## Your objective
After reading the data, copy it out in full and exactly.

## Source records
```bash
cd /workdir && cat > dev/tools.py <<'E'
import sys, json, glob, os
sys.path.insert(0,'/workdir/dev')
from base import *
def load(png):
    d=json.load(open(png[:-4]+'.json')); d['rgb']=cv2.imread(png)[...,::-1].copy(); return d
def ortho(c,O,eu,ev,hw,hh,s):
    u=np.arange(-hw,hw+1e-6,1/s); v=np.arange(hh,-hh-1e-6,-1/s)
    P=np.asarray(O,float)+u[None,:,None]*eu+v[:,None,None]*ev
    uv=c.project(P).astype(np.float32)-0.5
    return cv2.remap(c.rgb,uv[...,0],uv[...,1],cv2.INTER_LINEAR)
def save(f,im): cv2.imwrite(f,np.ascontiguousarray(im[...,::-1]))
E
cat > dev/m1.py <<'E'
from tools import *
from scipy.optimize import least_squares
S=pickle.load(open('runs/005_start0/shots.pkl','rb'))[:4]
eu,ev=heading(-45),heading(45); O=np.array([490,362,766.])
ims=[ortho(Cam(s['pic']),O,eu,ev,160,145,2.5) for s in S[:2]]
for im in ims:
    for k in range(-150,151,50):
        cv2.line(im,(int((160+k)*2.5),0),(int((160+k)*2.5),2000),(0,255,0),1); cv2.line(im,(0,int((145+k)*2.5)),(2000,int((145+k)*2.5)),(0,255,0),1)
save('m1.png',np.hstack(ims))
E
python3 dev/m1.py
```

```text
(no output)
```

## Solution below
```bash
cd /workdir && cat > dev/tools.py <<'E'
import sys, json, glob, os
sys.path.insert(0,'/workdir/dev')
from base import *
def load(png):
    d=json.load(open(png[:-4]+'.json')); d['rgb']=cv2.imread(png)[...,::-1].copy(); return d
def ortho(c,O,eu,ev,hw,hh,s):
    u=np.arange(-hw,hw+1e-6,1/s); v=np.arange(hh,-hh-1e-6,-1/s)
    P=np.asarray(O,float)+u[None,:,None]*eu+v[:,None,None]*ev
    uv=c.project(P).astype(np.float32)-0.5
    return cv2.remap(c.rgb,uv[...,0],uv[...,1],cv2.INTER_LINEAR)
def save(f,im): cv2.imwrite(f,np.ascontiguousarray(im[...,::-1]))
E
cat > dev/m1.py <<'E'
from tools import *
from scipy.optimize import least_squares
S=pickle.load(open('runs/005_start0/shots.pkl','rb'))[:4]
eu,ev=heading(-45),heading(45); O=np.array([490,362,766.])
ims=[ortho(Cam(s['pic']),O,eu,ev,160,145,2.5) for s in S[:2]]
for im in ims:
    for k in range(-150,151,50):
        cv2.line(im,(int((160+k)*2.5),0),(int((160+k)*2.5),2000),(0,255,0),1); cv2.line(im,(0,int((145+k)*2.5)),(2000,int((145+k)*2.5)),(0,255,0),1)
save('m1.png',np.hstack(ims))
E
python3 dev/m1.py
```

```text
(no output)
```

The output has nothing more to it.